フィレンツェだより |
バディア・フィオレンティーナ教会 鐘楼 |
§通好みの場所
バディア・フィオレンティーナ教会には以前から行こうと思っていた.堂内は,地味な外観からは想像できない立派さで,天井の重厚な木の質感がまた素晴らしかった. ここで見られる作品としては,フィリピーノ・リッピの「聖ベルナルドゥスの前に現れる聖母マリア」が有名で,確かにこれは傑作だったが,他にも立派な作品がたくさんあった.ジョヴァンニ・バッティスタ・ナルディーニの「カルヴァリオの丘登坂」,フランチェスコ・クッラーディの「聖マウルスに規則を渡す聖ベネディクトゥス」,ヴァザーリの「被昇天の聖母と二人の聖人」などが印象に残る.

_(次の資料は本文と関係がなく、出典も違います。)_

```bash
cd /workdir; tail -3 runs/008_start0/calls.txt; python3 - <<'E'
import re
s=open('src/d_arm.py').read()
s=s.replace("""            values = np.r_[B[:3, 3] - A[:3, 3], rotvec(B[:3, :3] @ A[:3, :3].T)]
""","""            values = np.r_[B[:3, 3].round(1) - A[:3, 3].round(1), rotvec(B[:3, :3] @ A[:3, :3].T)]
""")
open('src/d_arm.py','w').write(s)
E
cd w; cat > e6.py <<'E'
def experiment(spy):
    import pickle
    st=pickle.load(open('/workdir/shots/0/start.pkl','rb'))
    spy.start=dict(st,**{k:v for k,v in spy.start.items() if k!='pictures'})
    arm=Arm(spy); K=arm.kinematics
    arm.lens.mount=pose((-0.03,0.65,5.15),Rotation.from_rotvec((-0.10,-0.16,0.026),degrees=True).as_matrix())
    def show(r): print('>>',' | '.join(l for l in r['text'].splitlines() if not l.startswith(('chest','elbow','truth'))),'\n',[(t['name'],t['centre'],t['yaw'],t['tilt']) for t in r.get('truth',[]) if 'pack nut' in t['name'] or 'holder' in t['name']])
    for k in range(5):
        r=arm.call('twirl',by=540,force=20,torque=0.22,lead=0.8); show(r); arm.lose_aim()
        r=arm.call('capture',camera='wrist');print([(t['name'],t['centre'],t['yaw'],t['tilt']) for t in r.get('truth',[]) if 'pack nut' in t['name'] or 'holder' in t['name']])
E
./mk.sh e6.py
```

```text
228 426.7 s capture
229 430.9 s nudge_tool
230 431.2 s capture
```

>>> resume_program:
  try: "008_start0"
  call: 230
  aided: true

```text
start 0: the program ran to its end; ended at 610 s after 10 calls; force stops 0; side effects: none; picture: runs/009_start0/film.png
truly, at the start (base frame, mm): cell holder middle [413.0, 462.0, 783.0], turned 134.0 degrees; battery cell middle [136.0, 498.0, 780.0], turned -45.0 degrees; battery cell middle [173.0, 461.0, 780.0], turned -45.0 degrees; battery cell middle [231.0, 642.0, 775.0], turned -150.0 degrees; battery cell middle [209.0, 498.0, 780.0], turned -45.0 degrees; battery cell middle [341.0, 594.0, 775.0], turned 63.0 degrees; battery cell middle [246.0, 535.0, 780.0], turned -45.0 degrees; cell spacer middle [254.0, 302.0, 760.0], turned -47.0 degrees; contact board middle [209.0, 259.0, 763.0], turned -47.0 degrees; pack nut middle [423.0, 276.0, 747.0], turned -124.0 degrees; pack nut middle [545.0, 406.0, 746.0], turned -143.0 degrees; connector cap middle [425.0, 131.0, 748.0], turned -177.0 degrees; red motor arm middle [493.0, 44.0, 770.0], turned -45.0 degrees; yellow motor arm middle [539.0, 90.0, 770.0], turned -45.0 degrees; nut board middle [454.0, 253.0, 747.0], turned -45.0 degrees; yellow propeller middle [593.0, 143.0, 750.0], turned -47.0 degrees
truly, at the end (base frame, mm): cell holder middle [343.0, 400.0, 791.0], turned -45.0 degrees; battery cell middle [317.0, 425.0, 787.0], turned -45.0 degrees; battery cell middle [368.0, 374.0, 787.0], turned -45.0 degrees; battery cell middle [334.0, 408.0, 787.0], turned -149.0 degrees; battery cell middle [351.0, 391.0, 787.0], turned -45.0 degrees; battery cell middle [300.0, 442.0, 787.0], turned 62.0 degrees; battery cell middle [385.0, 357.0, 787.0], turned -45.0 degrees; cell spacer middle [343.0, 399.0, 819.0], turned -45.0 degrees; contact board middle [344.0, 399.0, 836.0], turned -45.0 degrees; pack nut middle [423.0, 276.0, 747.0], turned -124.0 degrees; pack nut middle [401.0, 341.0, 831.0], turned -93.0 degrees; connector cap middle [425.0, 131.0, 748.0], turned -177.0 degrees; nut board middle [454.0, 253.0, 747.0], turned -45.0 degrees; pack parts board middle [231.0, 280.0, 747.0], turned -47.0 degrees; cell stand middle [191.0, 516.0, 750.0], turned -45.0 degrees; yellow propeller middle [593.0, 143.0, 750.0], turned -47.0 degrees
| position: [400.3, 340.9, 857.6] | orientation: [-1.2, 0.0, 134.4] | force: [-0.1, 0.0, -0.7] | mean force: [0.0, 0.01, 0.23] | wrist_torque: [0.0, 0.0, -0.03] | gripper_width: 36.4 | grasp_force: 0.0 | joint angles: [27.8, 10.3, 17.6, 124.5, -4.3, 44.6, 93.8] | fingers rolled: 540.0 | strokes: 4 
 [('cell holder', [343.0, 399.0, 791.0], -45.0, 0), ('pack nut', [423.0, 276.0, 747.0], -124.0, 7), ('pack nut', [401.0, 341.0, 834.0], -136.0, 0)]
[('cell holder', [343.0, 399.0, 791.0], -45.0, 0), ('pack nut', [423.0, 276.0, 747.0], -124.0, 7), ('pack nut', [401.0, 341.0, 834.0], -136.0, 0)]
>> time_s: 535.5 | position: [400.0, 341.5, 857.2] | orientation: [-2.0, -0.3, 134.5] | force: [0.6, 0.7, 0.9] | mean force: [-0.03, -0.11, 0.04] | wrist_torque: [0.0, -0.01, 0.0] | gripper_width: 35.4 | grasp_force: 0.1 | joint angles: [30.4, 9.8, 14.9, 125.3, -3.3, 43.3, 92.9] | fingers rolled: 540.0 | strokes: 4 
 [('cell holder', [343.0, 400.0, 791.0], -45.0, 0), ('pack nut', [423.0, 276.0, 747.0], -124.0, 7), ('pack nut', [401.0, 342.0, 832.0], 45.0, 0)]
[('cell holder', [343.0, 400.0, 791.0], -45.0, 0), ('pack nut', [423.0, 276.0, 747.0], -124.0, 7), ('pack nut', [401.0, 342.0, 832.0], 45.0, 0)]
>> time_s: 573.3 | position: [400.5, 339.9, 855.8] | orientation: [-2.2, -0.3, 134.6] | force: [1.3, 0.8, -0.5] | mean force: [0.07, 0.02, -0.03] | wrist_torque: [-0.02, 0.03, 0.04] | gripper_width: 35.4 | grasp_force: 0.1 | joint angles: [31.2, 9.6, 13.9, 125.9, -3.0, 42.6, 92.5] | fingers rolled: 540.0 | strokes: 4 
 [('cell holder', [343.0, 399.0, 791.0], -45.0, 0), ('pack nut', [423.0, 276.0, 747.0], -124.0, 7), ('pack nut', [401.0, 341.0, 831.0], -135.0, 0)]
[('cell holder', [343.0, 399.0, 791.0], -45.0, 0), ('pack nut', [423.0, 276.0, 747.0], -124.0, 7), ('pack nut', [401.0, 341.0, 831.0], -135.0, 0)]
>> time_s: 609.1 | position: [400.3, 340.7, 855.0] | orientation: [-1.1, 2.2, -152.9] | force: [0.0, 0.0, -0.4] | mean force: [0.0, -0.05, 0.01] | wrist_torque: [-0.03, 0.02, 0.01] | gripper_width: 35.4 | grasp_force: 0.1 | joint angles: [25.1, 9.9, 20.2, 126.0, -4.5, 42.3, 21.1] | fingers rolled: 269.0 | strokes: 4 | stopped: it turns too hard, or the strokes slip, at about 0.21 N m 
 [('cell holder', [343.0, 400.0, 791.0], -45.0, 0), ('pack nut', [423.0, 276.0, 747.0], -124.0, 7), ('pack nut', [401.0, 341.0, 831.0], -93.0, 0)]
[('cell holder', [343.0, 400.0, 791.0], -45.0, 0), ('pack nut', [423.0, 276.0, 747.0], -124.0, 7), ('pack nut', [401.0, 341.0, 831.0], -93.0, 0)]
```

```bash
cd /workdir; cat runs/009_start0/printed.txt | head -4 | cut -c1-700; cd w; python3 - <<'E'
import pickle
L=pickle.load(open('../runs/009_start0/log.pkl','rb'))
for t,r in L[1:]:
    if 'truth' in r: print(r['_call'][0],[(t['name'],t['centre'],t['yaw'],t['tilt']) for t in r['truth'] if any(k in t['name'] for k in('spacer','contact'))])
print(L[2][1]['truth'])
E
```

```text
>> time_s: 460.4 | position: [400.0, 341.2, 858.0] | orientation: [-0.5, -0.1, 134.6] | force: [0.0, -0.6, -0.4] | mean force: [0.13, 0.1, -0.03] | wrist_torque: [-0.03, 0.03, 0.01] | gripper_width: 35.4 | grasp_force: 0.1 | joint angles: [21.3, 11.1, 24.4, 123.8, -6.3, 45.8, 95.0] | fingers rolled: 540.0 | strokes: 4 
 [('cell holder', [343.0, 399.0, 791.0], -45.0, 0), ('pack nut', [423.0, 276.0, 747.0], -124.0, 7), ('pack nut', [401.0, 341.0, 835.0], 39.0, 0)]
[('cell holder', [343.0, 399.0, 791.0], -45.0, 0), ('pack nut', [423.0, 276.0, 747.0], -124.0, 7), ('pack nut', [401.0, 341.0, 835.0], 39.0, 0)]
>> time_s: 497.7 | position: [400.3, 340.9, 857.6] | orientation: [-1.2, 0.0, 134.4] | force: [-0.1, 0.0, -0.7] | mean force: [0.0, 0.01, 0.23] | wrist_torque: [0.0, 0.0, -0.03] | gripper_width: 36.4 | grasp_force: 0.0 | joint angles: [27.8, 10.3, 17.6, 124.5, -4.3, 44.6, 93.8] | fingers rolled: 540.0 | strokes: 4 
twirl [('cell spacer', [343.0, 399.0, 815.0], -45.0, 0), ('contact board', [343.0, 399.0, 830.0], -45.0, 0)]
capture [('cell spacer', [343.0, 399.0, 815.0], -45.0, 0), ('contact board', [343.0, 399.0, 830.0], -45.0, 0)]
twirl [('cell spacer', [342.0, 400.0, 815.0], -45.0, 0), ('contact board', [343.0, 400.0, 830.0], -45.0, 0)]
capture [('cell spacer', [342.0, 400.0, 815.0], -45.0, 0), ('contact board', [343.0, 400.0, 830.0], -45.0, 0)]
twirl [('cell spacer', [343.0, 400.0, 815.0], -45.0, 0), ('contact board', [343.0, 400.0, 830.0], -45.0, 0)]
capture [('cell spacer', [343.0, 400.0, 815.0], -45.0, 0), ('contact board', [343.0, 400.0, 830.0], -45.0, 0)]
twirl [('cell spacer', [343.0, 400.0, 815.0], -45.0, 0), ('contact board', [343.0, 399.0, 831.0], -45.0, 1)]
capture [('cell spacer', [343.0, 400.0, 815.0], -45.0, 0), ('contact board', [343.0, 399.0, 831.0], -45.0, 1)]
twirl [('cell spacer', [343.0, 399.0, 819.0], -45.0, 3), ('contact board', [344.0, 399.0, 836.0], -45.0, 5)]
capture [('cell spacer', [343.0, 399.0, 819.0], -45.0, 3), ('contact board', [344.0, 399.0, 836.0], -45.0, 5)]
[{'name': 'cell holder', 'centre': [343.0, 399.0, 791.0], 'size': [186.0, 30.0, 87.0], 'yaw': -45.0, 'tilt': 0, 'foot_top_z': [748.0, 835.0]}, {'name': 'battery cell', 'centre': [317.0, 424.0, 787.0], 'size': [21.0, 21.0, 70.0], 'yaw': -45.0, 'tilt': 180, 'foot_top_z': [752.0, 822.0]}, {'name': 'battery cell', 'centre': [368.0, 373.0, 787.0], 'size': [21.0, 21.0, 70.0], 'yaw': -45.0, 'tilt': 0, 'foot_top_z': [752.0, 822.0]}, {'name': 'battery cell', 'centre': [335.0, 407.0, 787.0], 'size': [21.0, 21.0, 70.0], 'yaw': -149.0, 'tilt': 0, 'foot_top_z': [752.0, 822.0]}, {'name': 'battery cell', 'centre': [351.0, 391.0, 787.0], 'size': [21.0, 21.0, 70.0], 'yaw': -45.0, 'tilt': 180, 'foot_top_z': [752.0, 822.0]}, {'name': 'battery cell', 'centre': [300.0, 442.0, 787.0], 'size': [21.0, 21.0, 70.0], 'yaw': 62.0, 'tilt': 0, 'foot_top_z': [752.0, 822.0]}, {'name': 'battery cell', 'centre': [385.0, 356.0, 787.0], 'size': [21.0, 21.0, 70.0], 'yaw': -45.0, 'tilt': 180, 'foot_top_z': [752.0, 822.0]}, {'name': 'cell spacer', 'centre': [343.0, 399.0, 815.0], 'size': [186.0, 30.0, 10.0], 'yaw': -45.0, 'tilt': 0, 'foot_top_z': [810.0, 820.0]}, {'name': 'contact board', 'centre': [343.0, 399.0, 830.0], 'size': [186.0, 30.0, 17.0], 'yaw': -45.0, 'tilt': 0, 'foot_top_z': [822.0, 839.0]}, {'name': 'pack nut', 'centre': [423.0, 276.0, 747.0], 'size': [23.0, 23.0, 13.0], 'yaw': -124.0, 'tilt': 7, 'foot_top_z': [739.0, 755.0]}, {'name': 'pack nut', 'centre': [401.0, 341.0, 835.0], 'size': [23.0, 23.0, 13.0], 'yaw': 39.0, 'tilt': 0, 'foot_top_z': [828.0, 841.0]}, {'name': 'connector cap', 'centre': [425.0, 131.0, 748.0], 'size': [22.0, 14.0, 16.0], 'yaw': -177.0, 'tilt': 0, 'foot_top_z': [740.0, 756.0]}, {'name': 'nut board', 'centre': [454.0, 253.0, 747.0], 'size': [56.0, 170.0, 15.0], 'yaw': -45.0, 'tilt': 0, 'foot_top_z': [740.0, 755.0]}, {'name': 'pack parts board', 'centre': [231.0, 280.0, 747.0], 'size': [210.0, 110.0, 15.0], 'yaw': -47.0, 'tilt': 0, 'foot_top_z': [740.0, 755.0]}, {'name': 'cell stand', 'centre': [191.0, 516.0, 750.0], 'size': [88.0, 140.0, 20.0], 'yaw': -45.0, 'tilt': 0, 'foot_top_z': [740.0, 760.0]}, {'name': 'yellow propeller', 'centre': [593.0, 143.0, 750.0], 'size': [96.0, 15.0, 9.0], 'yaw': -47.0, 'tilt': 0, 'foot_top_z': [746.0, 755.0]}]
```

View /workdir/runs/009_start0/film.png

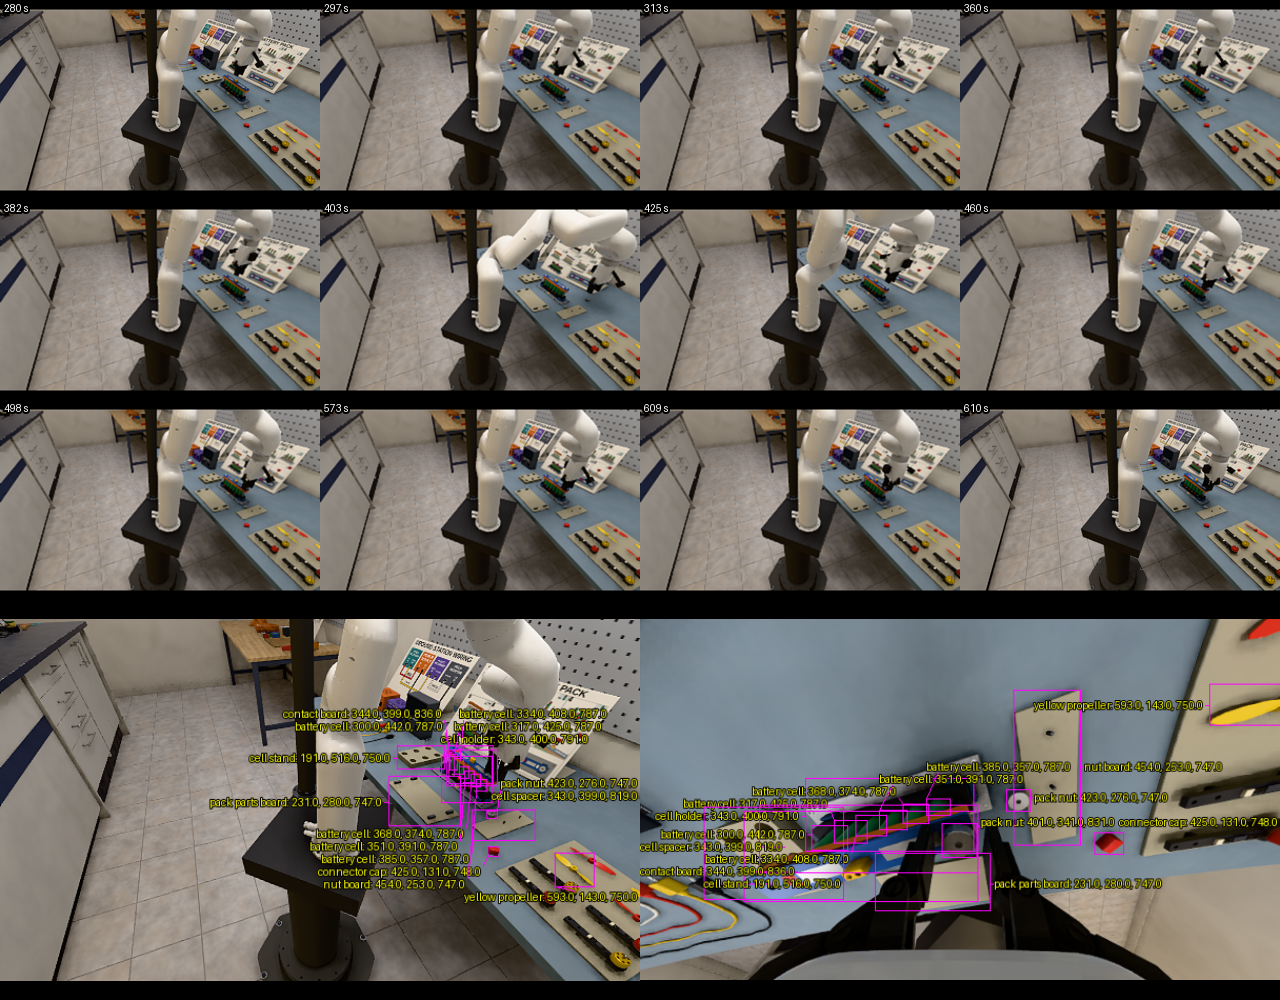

翼廊に,この教会の開基に関わった10世紀のトスカーナ侯ウーゴの墓がある.彼の死は1001年だそうだが,墓碑は15世紀の芸術家フィエーゾレのミーノによるものだ.彼の作品としては他に「聖母子と聖ロレンツォと聖レオナルド」があり,これも傑作だった.
聖ベネディクトゥスの礼拝堂には,14世紀のナルド・ディ・チョーネのフレスコ画があって,これも大変な傑作だと思う.ユダが首を吊っている絵もめずらしいと思った.
祭壇の脇の通路から,修道院の「オレンジの回廊」に出られる.2層になった珍しい回廊で,聖ベネディクトゥスの生涯を描いたフレスコ画とその下絵が見られる.この日は美術学校の学生たちが写生していた.
ベネディクトゥスは6世紀半ばに亡くなった聖人で,モンテ・カッシノ修道院を開き,修道生活の規則を定めて,西欧の修道院の原型を作った人物だ.彼の生涯を描いたフレスコ画は5月にサン・ミニアート・アル・モンテ教会の聖具室でも見ている. カーザ・ブオナローティ カーザ・ブオナローティには,ミケランジェロの未完の浮き彫り彫刻「ケンタウロスの戦い」と「階段の聖母」があり,この博物館の目玉とされる. 両作品とも確かに大傑作で,いつまで見ていても飽きない.しばしばこれ以外には期待しない方が良いように言われることもあるようだが,そんなことはない.河の神の裸体の模型があり,これもミケランジェロが完成をめざした作品のためのもので,素晴らしかった. ミケランジェロを描いた肖像画や彫刻,ミケランジェロの作品を模倣した絵のコレクションにも見るべきものがあった.ミケランジェロのデッサンは研究者だけに公開されるようだが,一部は見せてくれていた. ミケランジェロの遺族とその子孫が19世紀まで暮らしたこの屋敷は雰囲気もよく,見るべきものたくさんあり,一人6.5ユーロの入場料は若干高めだが,かなりの満足が得られる場所であった.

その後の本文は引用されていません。